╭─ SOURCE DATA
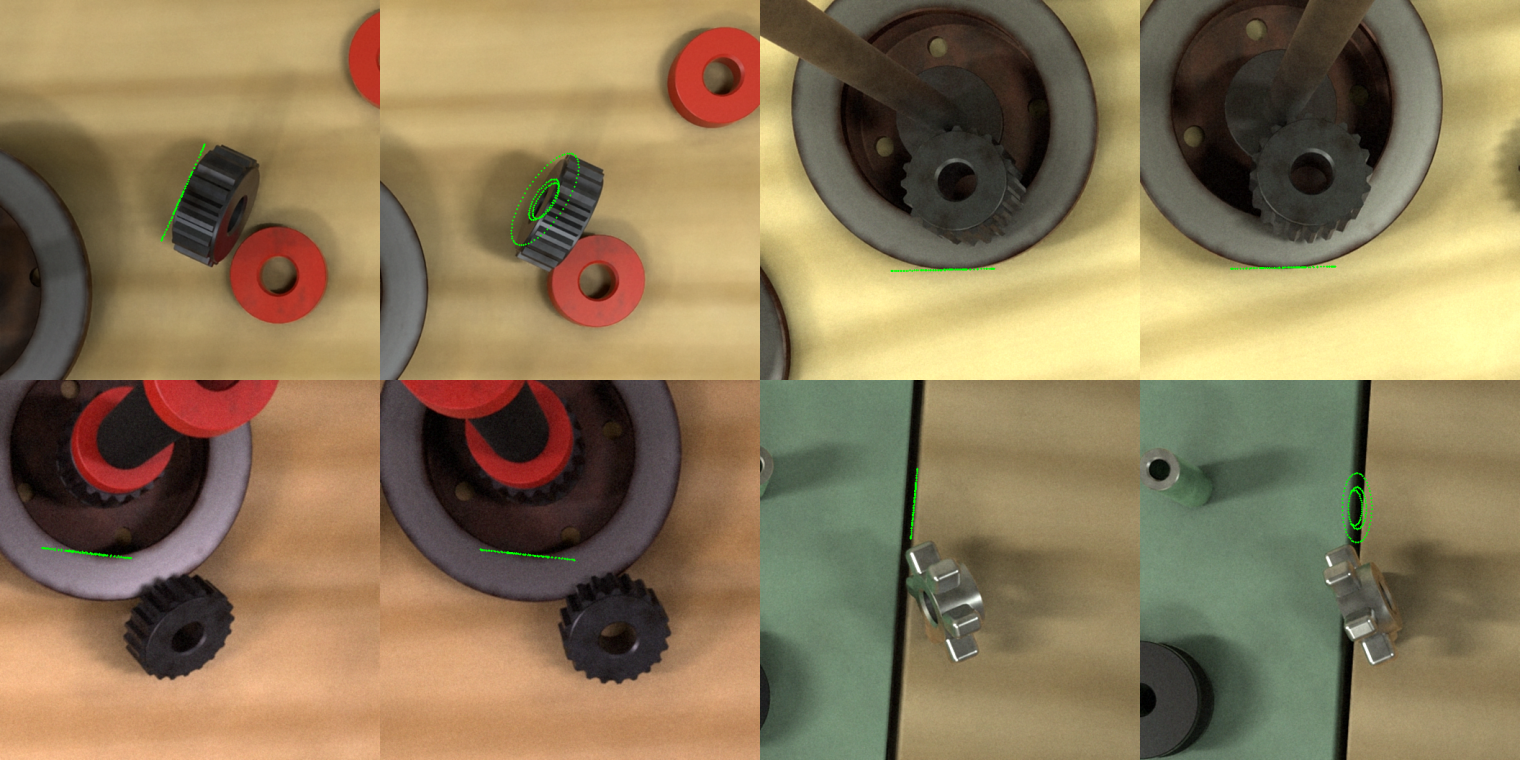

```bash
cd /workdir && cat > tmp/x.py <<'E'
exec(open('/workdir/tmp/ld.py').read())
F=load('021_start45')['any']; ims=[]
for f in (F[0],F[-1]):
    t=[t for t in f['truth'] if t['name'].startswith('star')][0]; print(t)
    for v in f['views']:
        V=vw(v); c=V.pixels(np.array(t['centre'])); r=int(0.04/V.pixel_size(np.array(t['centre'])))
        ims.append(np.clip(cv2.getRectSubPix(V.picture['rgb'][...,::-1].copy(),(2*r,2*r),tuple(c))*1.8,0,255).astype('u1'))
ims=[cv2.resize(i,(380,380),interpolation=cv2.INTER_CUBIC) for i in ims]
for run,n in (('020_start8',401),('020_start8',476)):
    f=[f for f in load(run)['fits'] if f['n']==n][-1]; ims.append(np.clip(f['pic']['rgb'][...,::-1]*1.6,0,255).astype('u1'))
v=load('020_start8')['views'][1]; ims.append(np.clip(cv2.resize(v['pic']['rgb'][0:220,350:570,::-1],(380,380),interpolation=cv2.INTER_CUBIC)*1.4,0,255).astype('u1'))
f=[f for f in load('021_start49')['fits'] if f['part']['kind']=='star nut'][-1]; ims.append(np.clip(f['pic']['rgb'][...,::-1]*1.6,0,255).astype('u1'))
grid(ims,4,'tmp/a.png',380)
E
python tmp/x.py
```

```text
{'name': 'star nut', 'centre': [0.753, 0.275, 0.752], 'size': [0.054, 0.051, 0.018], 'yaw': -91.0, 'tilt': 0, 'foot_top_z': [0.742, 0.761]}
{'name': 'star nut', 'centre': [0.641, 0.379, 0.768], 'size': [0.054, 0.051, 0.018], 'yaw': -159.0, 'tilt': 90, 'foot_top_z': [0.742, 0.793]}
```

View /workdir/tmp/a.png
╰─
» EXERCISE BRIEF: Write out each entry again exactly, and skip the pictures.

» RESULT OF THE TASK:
```bash
cd /workdir && cat > tmp/x.py <<'E'
exec(open('/workdir/tmp/ld.py').read())
F=load('021_start45')['any']; ims=[]
for f in (F[0],F[-1]):
    t=[t for t in f['truth'] if t['name'].startswith('star')][0]; print(t)
    for v in f['views']:
        V=vw(v); c=V.pixels(np.array(t['centre'])); r=int(0.04/V.pixel_size(np.array(t['centre'])))
        ims.append(np.clip(cv2.getRectSubPix(V.picture['rgb'][...,::-1].copy(),(2*r,2*r),tuple(c))*1.8,0,255).astype('u1'))
ims=[cv2.resize(i,(380,380),interpolation=cv2.INTER_CUBIC) for i in ims]
for run,n in (('020_start8',401),('020_start8',476)):
    f=[f for f in load(run)['fits'] if f['n']==n][-1]; ims.append(np.clip(f['pic']['rgb'][...,::-1]*1.6,0,255).astype('u1'))
v=load('020_start8')['views'][1]; ims.append(np.clip(cv2.resize(v['pic']['rgb'][0:220,350:570,::-1],(380,380),interpolation=cv2.INTER_CUBIC)*1.4,0,255).astype('u1'))
f=[f for f in load('021_start49')['fits'] if f['part']['kind']=='star nut'][-1]; ims.append(np.clip(f['pic']['rgb'][...,::-1]*1.6,0,255).astype('u1'))
grid(ims,4,'tmp/a.png',380)
E
python tmp/x.py
```

```text
{'name': 'star nut', 'centre': [0.753, 0.275, 0.752], 'size': [0.054, 0.051, 0.018], 'yaw': -91.0, 'tilt': 0, 'foot_top_z': [0.742, 0.761]}
{'name': 'star nut', 'centre': [0.641, 0.379, 0.768], 'size': [0.054, 0.051, 0.018], 'yaw': -159.0, 'tilt': 90, 'foot_top_z': [0.742, 0.793]}
```

View /workdir/tmp/a.png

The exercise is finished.